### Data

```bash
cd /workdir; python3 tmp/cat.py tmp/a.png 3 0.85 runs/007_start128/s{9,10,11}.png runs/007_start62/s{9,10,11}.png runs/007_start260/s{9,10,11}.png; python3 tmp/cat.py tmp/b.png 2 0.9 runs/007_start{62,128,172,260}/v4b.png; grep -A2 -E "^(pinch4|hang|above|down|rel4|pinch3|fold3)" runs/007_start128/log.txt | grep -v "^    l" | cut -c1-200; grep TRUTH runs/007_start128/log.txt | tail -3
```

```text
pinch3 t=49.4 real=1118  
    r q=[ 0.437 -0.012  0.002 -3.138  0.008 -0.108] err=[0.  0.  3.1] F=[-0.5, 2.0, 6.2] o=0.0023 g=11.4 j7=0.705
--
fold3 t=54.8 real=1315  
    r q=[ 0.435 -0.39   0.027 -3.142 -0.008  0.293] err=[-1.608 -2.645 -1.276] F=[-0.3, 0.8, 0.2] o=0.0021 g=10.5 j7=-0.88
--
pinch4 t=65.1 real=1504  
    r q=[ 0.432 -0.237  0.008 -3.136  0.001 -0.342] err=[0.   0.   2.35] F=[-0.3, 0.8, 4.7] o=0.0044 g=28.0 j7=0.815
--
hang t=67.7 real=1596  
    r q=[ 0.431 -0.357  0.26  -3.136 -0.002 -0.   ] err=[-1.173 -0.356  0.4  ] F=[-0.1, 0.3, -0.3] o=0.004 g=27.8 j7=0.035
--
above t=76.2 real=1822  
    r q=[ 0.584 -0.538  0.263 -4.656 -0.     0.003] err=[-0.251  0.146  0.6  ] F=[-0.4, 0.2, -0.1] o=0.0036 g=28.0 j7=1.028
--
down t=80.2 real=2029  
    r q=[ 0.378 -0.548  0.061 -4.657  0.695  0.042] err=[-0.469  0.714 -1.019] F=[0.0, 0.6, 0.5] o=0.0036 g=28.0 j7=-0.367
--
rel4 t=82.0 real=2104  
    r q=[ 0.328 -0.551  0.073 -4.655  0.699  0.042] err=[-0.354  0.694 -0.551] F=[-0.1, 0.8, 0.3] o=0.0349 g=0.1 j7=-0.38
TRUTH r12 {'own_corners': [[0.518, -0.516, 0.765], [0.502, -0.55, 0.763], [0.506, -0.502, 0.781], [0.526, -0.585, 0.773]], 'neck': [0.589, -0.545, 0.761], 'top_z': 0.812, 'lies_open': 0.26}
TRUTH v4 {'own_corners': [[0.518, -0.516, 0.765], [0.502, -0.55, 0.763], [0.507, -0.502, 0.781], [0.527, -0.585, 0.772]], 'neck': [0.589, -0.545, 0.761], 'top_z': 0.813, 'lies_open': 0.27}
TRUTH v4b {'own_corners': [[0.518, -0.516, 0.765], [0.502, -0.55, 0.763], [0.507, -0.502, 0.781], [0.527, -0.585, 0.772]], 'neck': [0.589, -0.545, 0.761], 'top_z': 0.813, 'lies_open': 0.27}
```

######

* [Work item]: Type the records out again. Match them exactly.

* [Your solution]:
```bash
cd /workdir; python3 tmp/cat.py tmp/a.png 3 0.85 runs/007_start128/s{9,10,11}.png runs/007_start62/s{9,10,11}.png runs/007_start260/s{9,10,11}.png; python3 tmp/cat.py tmp/b.png 2 0.9 runs/007_start{62,128,172,260}/v4b.png; grep -A2 -E "^(pinch4|hang|above|down|rel4|pinch3|fold3)" runs/007_start128/log.txt | grep -v "^    l" | cut -c1-200; grep TRUTH runs/007_start128/log.txt | tail -3
```

```text
pinch3 t=49.4 real=1118  
    r q=[ 0.437 -0.012  0.002 -3.138  0.008 -0.108] err=[0.  0.  3.1] F=[-0.5, 2.0, 6.2] o=0.0023 g=11.4 j7=0.705
--
fold3 t=54.8 real=1315  
    r q=[ 0.435 -0.39   0.027 -3.142 -0.008  0.293] err=[-1.608 -2.645 -1.276] F=[-0.3, 0.8, 0.2] o=0.0021 g=10.5 j7=-0.88
--
pinch4 t=65.1 real=1504  
    r q=[ 0.432 -0.237  0.008 -3.136  0.001 -0.342] err=[0.   0.   2.35] F=[-0.3, 0.8, 4.7] o=0.0044 g=28.0 j7=0.815
--
hang t=67.7 real=1596  
    r q=[ 0.431 -0.357  0.26  -3.136 -0.002 -0.   ] err=[-1.173 -0.356  0.4  ] F=[-0.1, 0.3, -0.3] o=0.004 g=27.8 j7=0.035
--
above t=76.2 real=1822  
    r q=[ 0.584 -0.538  0.263 -4.656 -0.     0.003] err=[-0.251  0.146  0.6  ] F=[-0.4, 0.2, -0.1] o=0.0036 g=28.0 j7=1.028
--
down t=80.2 real=2029  
    r q=[ 0.378 -0.548  0.061 -4.657  0.695  0.042] err=[-0.469  0.714 -1.019] F=[0.0, 0.6, 0.5] o=0.0036 g=28.0 j7=-0.367
--
rel4 t=82.0 real=2104  
    r q=[ 0.328 -0.551  0.073 -4.655  0.699  0.042] err=[-0.354  0.694 -0.551] F=[-0.1, 0.8, 0.3] o=0.0349 g=0.1 j7=-0.38
TRUTH r12 {'own_corners': [[0.518, -0.516, 0.765], [0.502, -0.55, 0.763], [0.506, -0.502, 0.781], [0.526, -0.585, 0.773]], 'neck': [0.589, -0.545, 0.761], 'top_z': 0.812, 'lies_open': 0.26}
TRUTH v4 {'own_corners': [[0.518, -0.516, 0.765], [0.502, -0.55, 0.763], [0.507, -0.502, 0.781], [0.527, -0.585, 0.772]], 'neck': [0.589, -0.545, 0.761], 'top_z': 0.813, 'lies_open': 0.27}
TRUTH v4b {'own_corners': [[0.518, -0.516, 0.765], [0.502, -0.55, 0.763], [0.507, -0.502, 0.781], [0.527, -0.585, 0.772]], 'neck': [0.589, -0.545, 0.761], 'top_z': 0.813, 'lies_open': 0.27}
```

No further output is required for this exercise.